Anonymously, we showcase the story of a Doctor who worked during 9/11. Her husband, a banker in the financial district, who worked blocks away from the South Tower.

From the patient lounge on the AIDS/Tuberculosis ward of Columbia Presbyterian Hospital, the prison guard who was there to guard my incarcerated patient announced, somewhat casually, “Hey, one of the twin towers is on fire.” We all looked up, puzzled. One of my co-interns asked “which one?”, but could only remember that the one his mother worked in had the antenna. We went to the lounge to look at the TV, and there was the one with the antenna, a thick, concentrated stream of smoke streaming from a big hole about 3/4 up. He went to the nurses’ station to call his mom.

Patients, family, nurses, and doctors were now all standing in front of the television in the lounge, watching the plume of smoke. Some people went to the window, which, being at the top of a large hospital at the top of Manhattan, looks all the way downtown, past Central Park, the Chrysler Building, and the Empire State Building all the way to Wall Street and the Trade Center. In the mornings, after about an hour of work, I can see the sun rise and glint pink off the Twin Towers, and think, Mike’s down there. Tuesday was a clear day, and we had a great view.

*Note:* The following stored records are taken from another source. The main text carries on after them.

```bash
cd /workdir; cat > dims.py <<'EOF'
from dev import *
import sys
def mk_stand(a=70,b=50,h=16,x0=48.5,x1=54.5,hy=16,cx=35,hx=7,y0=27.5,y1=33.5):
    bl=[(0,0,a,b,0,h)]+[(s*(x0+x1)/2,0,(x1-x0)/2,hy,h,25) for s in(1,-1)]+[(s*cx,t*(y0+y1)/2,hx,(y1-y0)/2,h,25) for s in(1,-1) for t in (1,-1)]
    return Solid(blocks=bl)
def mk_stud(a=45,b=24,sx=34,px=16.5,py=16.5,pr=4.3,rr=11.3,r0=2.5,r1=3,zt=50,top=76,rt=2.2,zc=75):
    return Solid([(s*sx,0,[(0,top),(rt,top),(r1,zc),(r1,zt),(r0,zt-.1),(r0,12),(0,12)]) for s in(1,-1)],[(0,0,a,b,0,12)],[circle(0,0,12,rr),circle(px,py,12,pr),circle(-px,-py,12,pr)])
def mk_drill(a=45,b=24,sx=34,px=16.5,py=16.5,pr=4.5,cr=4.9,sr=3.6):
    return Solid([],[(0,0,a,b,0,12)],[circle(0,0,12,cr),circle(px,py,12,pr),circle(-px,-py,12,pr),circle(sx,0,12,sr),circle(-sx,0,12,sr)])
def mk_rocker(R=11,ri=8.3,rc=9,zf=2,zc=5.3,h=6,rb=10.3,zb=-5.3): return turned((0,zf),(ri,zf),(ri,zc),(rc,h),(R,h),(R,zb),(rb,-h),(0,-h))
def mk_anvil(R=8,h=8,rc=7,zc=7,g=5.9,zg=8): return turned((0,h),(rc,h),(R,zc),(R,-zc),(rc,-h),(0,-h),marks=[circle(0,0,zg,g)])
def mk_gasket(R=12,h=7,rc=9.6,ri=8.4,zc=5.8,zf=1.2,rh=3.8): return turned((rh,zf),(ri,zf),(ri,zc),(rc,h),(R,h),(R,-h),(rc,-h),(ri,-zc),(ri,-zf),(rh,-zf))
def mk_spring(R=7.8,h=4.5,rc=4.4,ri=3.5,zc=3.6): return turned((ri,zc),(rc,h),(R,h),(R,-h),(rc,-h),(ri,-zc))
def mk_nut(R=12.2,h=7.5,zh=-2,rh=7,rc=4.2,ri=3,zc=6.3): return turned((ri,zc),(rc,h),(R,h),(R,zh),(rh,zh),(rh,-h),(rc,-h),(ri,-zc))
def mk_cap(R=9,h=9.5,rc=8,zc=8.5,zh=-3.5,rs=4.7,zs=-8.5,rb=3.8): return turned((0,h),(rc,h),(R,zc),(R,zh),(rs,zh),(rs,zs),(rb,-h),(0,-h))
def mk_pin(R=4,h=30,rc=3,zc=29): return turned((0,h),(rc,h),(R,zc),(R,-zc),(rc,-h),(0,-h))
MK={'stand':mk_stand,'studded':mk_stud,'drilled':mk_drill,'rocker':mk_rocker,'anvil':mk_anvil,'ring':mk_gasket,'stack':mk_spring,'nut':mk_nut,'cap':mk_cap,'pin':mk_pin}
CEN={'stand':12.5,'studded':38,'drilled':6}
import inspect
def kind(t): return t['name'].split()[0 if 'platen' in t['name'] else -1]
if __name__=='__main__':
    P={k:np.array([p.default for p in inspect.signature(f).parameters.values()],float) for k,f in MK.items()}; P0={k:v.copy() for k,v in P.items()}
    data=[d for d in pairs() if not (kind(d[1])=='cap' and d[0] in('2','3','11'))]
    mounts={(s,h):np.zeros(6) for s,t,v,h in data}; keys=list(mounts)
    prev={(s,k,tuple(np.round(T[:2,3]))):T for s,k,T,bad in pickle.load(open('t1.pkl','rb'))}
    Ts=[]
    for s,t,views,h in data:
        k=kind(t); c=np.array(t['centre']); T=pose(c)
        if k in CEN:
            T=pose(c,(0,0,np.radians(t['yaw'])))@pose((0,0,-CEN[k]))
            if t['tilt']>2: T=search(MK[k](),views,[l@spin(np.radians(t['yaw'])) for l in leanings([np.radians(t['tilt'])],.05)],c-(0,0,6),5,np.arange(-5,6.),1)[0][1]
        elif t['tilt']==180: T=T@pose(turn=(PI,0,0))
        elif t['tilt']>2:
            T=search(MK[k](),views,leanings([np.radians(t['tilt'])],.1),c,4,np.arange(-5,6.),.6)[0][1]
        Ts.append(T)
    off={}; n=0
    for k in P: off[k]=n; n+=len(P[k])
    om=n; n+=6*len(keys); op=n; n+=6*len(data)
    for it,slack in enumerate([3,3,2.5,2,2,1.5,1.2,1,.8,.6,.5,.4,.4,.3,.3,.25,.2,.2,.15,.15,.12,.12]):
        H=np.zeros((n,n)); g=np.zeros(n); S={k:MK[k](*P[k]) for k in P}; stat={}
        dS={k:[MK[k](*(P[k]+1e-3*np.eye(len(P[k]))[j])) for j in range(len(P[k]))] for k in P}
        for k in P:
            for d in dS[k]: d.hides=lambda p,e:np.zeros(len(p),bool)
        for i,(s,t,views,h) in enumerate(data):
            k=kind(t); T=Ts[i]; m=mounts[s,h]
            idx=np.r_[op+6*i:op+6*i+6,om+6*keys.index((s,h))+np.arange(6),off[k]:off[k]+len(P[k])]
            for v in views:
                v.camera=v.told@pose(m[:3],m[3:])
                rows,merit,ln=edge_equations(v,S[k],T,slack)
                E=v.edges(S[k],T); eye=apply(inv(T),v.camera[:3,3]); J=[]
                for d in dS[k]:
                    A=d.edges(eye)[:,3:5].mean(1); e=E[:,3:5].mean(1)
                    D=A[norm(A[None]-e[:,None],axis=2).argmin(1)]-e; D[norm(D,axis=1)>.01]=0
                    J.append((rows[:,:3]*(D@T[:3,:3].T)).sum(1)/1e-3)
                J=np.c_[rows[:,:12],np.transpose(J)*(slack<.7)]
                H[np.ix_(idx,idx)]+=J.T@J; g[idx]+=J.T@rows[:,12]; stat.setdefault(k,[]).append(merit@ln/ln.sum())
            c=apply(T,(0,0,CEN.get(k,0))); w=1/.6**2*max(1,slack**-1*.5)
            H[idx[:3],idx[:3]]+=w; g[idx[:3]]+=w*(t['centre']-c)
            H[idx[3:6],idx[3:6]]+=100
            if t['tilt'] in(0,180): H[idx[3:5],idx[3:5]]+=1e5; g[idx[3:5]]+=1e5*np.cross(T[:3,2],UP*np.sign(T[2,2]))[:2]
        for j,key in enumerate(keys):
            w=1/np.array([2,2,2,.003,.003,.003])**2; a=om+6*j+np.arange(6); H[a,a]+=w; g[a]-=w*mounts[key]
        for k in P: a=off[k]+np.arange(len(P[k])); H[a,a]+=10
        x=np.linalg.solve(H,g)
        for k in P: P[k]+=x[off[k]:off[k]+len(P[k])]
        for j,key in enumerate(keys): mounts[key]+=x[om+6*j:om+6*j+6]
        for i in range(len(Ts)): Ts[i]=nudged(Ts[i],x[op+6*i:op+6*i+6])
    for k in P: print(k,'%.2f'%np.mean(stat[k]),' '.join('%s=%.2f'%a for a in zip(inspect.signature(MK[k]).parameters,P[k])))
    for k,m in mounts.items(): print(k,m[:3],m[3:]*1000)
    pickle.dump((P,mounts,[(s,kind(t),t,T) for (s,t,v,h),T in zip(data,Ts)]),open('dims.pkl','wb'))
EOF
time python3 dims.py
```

I called Mike, who works on Wall Street, about ten blocks from the towers. He picks up the phone immediately and says “We’re OK.” News is starting to come in. It’s not a fire, it’s a bomb. Some people think it was a small plane that hit the tower. An accident? Someone else asks. No one really knows. Downtown, no one knows either. Mike is trying to email his clients, who work on the 85th floor of the burning building. I tell him I love him and we hang up.

I try to go back to my regular morning business. I find my med student. This morning I’m going to teach him how to put in iv’s. I get the stuff together, and we start to set one up, using the bottom of a tissue box as our first iv-needing victim. Then there’s a collective gasp from the lounge. A plane just hit the second tower. More people rush to the window. We run to the television or the window where you can see both towers, smoke pouring from the top of them like blown-out birthday candles. My friend O—, whose mother works in the tower with the antenna, looks pale. An announcement comes over the speakers calling all of the heads of department of the hospital to an emergency meeting. My resident shows up, who hasn’t heard any of it. I explain that it looks like two planes crashed into the World Trade Center. “By mistake?” he says. “I don’t think it’s an accident,” I say.

Things start to happen very quickly. One of the second-year residents shows up to tell us that the hospital is in disaster mode. I am on call; this means that I’m going to be admitting people into the hospital today. I’m told to expect to be busy for the next few days. All elective surgeries and procedures are cancelled, and the operating rooms will be open and ready for any injured. We should try to discharge as many people as possible from the hospital to leave more beds open for the wounded. Any extra doctors on non-critical services are being pulled to help triple-staff the emergency room.

Then I get paged by my brother-in-law. I call back and after two or three tries I get through. My sister-in-law, Kim, gets on the phone to find out if I’ve talked to Mike. I say that I did, but that was before the second plane hit. Kim says that Jim, Mike’s brother, really thinks that Mike should get out of downtown as soon as he can. She sounds scared. I try to call Mike’s office, but all the phones are down. In the meantime, I’m trying to talk over my patients with my resident and find out if we can get any of our patients out of the hospital. We come up with a list of three people who can probably leave. Mike’s sister in Boston pages me. She wants to know if I’m OK and if I have heard from Mike. I try to call Mike again. I get his co-worker, Nadia, who says that she can’t find Mike, that she thinks he may have left the building. I feel like she just punched me in the stomach.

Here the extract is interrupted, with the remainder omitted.